A la entrada del hotel, los ejecutivos de traje y los profesionales de sport, volvieron a rendirle pleitesía, y Mara empezó a sentirse cómoda en su personaje. Las medias con costura realzaban sus ya de por sí estilizadas piernas. Y se imaginaba lascivas miradas subiendo del rojo de sus suelas al negro de sus nalgas, prietas en la ceñida tela de raso. Se obligó a dar pasos cortos por la altura de los tacones y lo escuento de la falda. Quería así evitar revelar las ligas. Pero semejante esfuerzo de ocultación confería a su lento caminar mayor sensualidad si cabe. Mara tomó conciencia de su poder de seducción a medida que recorría con sus ojos de postizas pestañas el recibidor del hotel. Las indicaciones para identificar a su pareja no habían sido tan precisas como las correspondientes a los detalles del juego, así que tuvo que girar sobre sí misma un par de veces con disimulo antes de hacerse una idea y dudar entre dos de los tipos que se encontraban sentados en sendos sillones.

El primero de ellos era un apuesto cincuentón que vestía con elegancia un traje gris marengo y corbata azul marino con puntos blancos. A Mara no le gustó, sin embargo, su pelo canoso y las prominentes entradas que flanqueaban su frente. Metro ochenta, calculó a ojo de buen cubero, de complexión fuerte trabajada en el gimnasio, vigoréxico, por más señas. Del segundo auguró que sería mejor amante. Un joven que no superaría la treintena y la haría quedar como una cougar asaltacunas. Pero hay que reconocer que el chico estaba para comérselo, se dijo Mara para sí. Menos fornido, pero mejor perfilado, con el pelo en su sitio y una barba hipster de tres semanas y sin arreglar, tal como dictaba la moda del momento. Un blazer azul apenas disimulaba los pectorales bajo una camisa a cuadros en tonos rosados cuyo pico superior se entreveraba con el vello. ¡Una invitación a perderse en la superficie cutánea de semejante ejemplar de modernidad!

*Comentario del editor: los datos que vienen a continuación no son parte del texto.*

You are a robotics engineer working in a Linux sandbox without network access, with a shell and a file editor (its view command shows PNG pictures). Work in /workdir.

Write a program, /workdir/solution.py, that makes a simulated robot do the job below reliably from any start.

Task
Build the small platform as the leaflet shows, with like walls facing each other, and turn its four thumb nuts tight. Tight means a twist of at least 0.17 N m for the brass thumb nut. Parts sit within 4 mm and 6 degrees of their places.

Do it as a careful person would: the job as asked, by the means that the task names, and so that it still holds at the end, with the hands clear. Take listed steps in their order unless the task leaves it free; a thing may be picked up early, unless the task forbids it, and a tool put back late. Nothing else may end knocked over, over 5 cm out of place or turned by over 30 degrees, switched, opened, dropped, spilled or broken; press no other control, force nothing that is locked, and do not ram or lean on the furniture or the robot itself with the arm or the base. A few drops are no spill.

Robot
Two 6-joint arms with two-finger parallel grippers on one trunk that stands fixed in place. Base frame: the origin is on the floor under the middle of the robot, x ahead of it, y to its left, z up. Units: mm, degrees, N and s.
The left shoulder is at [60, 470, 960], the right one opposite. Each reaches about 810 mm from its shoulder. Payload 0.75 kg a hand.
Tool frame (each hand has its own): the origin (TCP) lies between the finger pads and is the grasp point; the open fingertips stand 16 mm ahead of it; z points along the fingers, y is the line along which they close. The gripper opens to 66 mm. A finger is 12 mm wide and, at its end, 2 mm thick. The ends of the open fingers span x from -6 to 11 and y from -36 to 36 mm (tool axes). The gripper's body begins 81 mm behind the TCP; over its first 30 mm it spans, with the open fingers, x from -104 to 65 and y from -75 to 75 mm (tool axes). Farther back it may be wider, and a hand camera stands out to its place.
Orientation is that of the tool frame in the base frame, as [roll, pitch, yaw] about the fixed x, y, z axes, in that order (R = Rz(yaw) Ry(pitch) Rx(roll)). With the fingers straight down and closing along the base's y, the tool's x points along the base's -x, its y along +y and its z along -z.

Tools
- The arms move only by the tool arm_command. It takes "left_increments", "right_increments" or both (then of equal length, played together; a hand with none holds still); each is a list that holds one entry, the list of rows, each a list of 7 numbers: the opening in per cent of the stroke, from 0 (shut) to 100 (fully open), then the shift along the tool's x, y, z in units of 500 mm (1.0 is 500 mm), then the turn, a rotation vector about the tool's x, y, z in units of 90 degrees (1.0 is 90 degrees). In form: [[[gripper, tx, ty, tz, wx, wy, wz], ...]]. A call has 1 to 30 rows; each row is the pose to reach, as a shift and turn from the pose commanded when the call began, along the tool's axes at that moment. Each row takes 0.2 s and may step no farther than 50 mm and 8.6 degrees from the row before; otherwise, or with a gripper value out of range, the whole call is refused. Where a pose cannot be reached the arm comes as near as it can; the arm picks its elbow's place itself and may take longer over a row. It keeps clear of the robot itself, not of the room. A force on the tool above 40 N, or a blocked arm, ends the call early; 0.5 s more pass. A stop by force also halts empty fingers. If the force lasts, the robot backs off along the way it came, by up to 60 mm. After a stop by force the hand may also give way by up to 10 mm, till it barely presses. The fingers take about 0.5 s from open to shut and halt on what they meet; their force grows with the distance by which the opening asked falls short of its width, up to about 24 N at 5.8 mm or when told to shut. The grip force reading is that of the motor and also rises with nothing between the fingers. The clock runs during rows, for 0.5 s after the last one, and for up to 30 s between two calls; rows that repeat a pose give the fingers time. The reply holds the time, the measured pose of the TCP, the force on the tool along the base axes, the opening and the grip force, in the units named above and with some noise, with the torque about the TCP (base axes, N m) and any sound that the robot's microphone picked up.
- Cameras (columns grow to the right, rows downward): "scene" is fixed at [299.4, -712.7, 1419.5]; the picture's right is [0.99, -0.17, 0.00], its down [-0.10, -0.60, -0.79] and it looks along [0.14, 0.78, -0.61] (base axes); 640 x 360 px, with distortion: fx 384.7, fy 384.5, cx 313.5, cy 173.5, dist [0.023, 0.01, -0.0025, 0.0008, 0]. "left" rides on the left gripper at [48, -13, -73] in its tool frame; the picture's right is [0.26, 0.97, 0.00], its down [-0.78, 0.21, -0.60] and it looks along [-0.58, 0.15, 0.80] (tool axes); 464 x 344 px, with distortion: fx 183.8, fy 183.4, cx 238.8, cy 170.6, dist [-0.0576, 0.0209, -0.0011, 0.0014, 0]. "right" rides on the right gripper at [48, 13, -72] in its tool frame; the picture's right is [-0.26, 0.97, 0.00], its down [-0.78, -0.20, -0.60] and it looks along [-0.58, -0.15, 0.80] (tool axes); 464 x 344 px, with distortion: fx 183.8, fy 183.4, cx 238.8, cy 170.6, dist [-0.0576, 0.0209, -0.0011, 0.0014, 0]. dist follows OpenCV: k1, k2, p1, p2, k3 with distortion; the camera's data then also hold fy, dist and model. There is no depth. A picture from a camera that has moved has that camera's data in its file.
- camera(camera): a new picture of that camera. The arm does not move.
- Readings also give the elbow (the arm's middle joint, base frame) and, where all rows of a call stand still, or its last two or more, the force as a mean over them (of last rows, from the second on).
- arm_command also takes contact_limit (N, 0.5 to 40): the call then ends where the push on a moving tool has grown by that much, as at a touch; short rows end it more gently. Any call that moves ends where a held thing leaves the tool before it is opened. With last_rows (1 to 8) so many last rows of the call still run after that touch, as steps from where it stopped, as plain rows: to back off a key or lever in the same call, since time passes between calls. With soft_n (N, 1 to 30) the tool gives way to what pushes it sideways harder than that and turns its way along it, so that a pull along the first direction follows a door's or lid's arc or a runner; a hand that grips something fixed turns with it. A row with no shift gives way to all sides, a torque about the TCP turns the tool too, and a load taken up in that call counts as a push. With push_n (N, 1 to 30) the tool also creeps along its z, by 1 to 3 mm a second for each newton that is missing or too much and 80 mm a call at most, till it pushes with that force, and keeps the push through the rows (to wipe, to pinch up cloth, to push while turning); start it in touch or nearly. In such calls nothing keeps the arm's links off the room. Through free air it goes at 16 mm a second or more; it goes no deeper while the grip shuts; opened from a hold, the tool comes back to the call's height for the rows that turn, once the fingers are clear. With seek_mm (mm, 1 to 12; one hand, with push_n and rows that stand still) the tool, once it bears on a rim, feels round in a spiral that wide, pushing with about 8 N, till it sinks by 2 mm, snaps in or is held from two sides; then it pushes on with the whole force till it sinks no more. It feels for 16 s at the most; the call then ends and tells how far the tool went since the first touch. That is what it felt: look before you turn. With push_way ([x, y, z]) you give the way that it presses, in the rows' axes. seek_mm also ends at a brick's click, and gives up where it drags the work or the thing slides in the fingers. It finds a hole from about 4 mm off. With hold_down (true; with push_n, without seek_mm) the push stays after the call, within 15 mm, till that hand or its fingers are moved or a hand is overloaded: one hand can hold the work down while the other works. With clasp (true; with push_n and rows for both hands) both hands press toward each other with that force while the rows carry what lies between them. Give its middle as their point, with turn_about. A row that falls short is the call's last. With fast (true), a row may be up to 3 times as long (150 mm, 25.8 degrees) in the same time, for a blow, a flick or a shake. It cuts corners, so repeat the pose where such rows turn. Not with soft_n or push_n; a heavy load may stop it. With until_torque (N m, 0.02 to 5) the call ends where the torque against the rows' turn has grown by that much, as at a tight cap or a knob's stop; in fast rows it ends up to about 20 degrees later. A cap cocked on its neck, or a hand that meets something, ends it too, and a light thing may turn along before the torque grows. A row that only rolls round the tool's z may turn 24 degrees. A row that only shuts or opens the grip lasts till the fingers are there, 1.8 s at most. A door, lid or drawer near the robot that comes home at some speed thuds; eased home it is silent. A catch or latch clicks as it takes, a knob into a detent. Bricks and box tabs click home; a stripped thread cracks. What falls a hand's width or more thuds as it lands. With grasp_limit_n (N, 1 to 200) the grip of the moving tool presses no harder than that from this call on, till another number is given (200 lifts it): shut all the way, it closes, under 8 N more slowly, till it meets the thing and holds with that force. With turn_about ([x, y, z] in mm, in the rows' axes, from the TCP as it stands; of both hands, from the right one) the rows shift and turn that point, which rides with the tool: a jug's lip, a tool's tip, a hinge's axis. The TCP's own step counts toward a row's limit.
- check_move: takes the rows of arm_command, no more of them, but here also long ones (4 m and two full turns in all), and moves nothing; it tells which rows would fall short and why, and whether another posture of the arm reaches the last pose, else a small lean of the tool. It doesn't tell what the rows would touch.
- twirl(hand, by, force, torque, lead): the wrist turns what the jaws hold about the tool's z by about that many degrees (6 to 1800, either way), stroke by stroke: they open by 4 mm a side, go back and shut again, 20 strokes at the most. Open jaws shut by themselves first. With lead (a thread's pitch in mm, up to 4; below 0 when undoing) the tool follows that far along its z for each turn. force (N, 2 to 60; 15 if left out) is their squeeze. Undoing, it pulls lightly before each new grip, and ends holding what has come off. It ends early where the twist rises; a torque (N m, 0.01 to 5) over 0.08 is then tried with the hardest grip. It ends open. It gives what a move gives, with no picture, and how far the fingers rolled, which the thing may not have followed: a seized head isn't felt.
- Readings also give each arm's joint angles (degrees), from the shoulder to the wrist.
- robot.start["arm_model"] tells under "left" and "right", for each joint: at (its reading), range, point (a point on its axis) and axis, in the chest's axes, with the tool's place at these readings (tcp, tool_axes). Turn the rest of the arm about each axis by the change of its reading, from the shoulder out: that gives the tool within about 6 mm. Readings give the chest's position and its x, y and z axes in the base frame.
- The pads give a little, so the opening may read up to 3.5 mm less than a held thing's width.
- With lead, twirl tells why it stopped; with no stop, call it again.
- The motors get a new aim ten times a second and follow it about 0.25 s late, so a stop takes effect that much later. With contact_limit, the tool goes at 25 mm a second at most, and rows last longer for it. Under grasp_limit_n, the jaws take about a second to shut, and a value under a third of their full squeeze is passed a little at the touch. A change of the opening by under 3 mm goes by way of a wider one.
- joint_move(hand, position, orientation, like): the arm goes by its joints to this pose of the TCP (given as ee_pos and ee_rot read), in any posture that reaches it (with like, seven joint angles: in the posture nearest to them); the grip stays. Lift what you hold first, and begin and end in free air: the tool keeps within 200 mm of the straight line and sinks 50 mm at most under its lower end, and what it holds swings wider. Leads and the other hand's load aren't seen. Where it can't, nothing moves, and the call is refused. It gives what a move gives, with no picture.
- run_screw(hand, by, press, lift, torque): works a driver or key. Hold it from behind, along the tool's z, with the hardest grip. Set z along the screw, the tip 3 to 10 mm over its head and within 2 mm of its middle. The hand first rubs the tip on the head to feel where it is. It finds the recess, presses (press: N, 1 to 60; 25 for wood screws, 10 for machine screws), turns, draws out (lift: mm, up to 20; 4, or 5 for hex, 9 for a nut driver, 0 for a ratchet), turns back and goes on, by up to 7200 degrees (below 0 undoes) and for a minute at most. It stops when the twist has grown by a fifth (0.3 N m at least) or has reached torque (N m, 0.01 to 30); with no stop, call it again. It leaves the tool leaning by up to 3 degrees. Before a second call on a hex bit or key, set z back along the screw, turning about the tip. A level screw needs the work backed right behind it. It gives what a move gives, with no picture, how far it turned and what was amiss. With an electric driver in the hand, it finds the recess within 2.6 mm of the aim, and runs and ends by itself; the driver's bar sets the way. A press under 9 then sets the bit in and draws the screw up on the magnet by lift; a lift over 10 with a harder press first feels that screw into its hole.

¿Quién de ellos dos sería su partenaire en el juego que no había hecho sino empezar? Mara carecía de información precisa como para apostar por uno u otro. Y lejos de su intención parecer una buscona escort. Así que amagó sentirse halagada y se dirigió al ascensor. Mientras se insinuaba, le pilló por sorpresa el trallazo de calor repentino que se instaló a traición en su entrepierna cuando los ojos caoba de su joven promesa se quedaron por un instante detenidos en la cruz de sus senos. Sin precipitarse, tuvo el acopio de sentido común suficiente para encarar la doble puerta del elevador, la dulce sensación extendiéndose a la velocidad de la luz por su piel hasta endurecerle los pezones. El espejo de la cabina la delataba, bajo su sostén brotaron dos polizones en perfecta simetría a la botonadura de la blusa. Salvada por la campana, pensó. Una vez en la cuarta planta, se deslizó por el pasillo hasta la habitación convenida. Ella entraría primero y esperaría a que el desconocido llegara.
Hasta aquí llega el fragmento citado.